You can do a security field to not only shield a base like ships shields, but also set up something to scramble transporters.
Library Computer
This is TNG’s take on Casablanca. They even mention the Blue Parrot Cafe.
I Know That Guy:
Michelle Phillips plays Jenice. She of course was part of the 60s group The Mamas and the Papas. She did some more work here and there.
Rod Loomis plays Manheim. He wasn’t in much but you might remember him as Freud in Bill And Ted’s Excellent Adventure.
Isabel Lorca plays the holodeck girl Gabrielle. I only mention her because she’s a total smokeshow in that outfit. If Jenice looked like her back in the day, Picard effed up royally.
What It Means To Be Human – Review
This is an episode that should be a lot more interesting than what it is. You got the time distortions which is really a neat idea rather than just standard time travel “be careful or we’ll fuck up the future” stuff.
There is a nice moment where follow Picard, Riker, and Data discussing what’s going on as they enter a turbolift. While they are pondering the problem, the lift doors open and there are earlier versions of them still in the hall. When the door closes, we stay with the new (or old?) of the trio, rather than with the ones we were with at the start of the scene. It’s disorienting and really works with the problem they are trying to solve.
The problem is that it’s almost a b-plot to Picard’s “I left the love of my life in Paris” bullshit. I don’t have a problem with a story like that in general but we’re talking the fate of the universe here guys. Can we act with a little more urgency? I’m not saying they weren’t trying to solve it but it all felt like just another day at the office.

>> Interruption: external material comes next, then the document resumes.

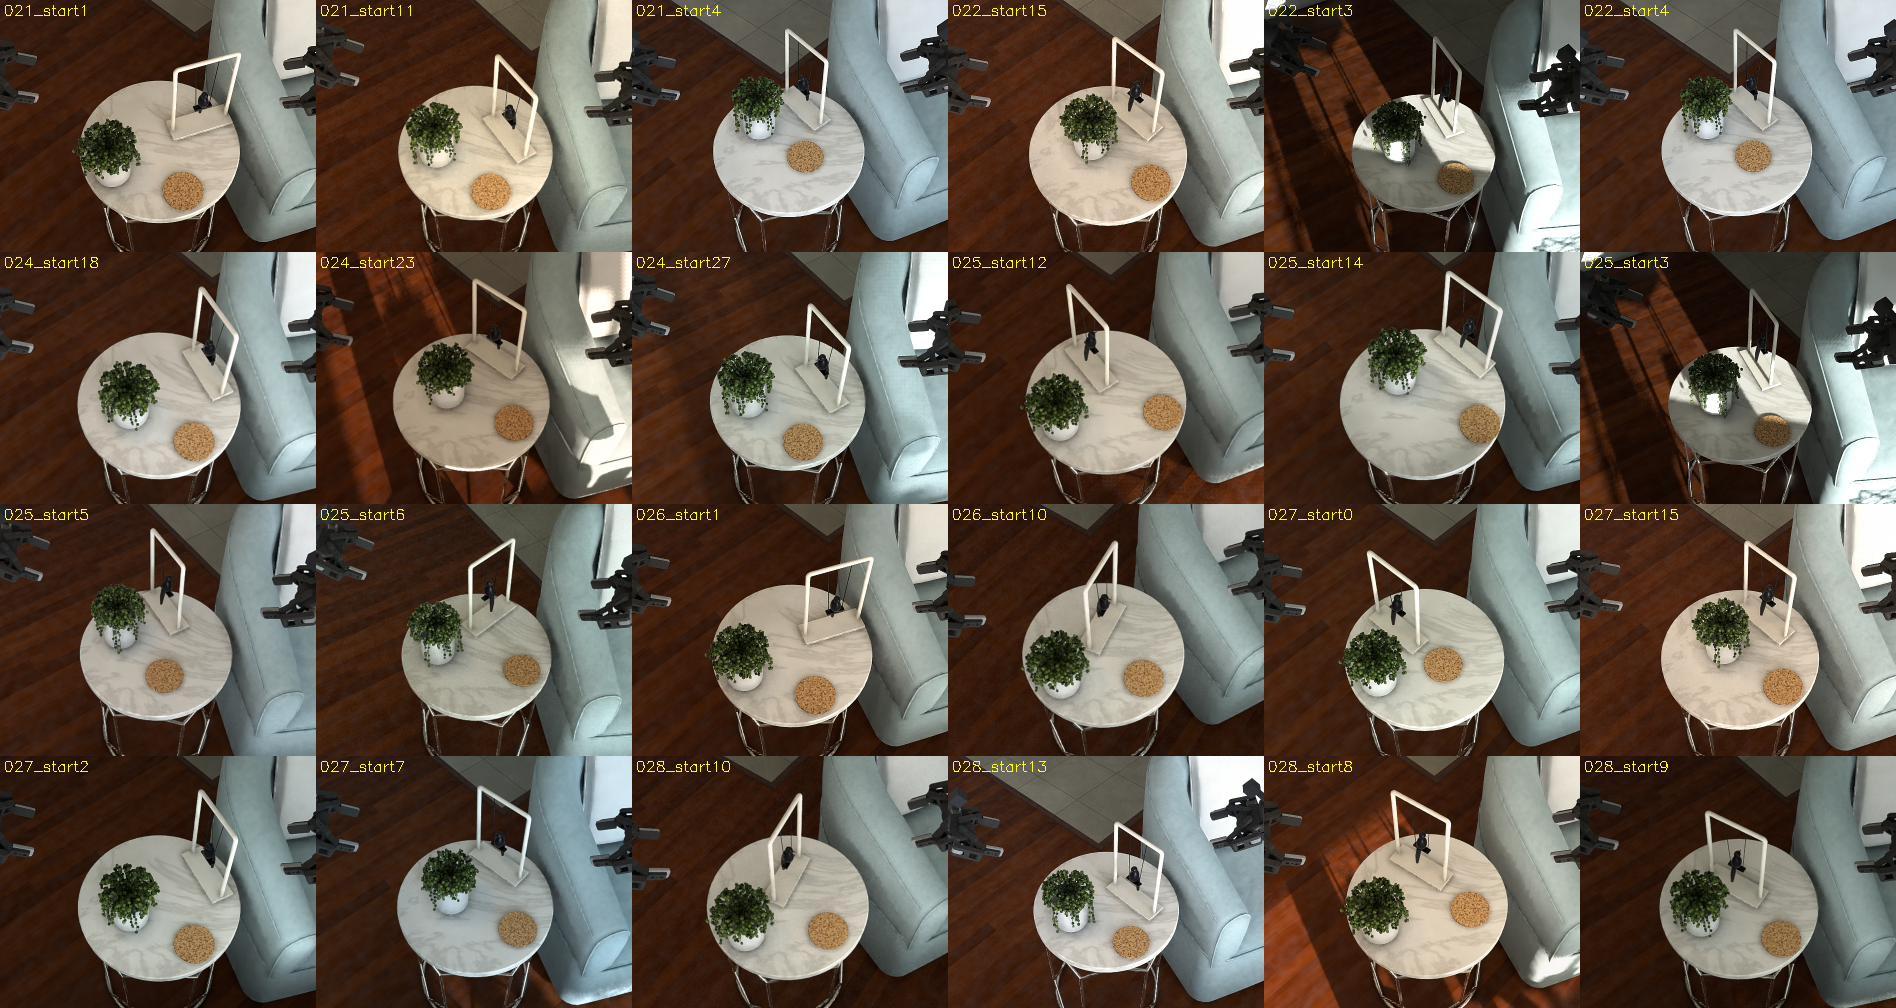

Hell when Picard assigns Data to the away team to do the big climatic deed to fix the universe, he offhandedly does it in the corridor during a conversation.
Michelle Williams does her best but you can’t be happily married and a jilted lover. She can’t be falling into Picard’s arms without looking like a real piece of shit. But then keeping it cordial isn’t exactly lighting anyone on fire either. It’s not the actress’s fault, it’s the writing. I think many of these episodes were falling victim to the writer’s strike at the time.
Overall it’s just a real forgettable episode.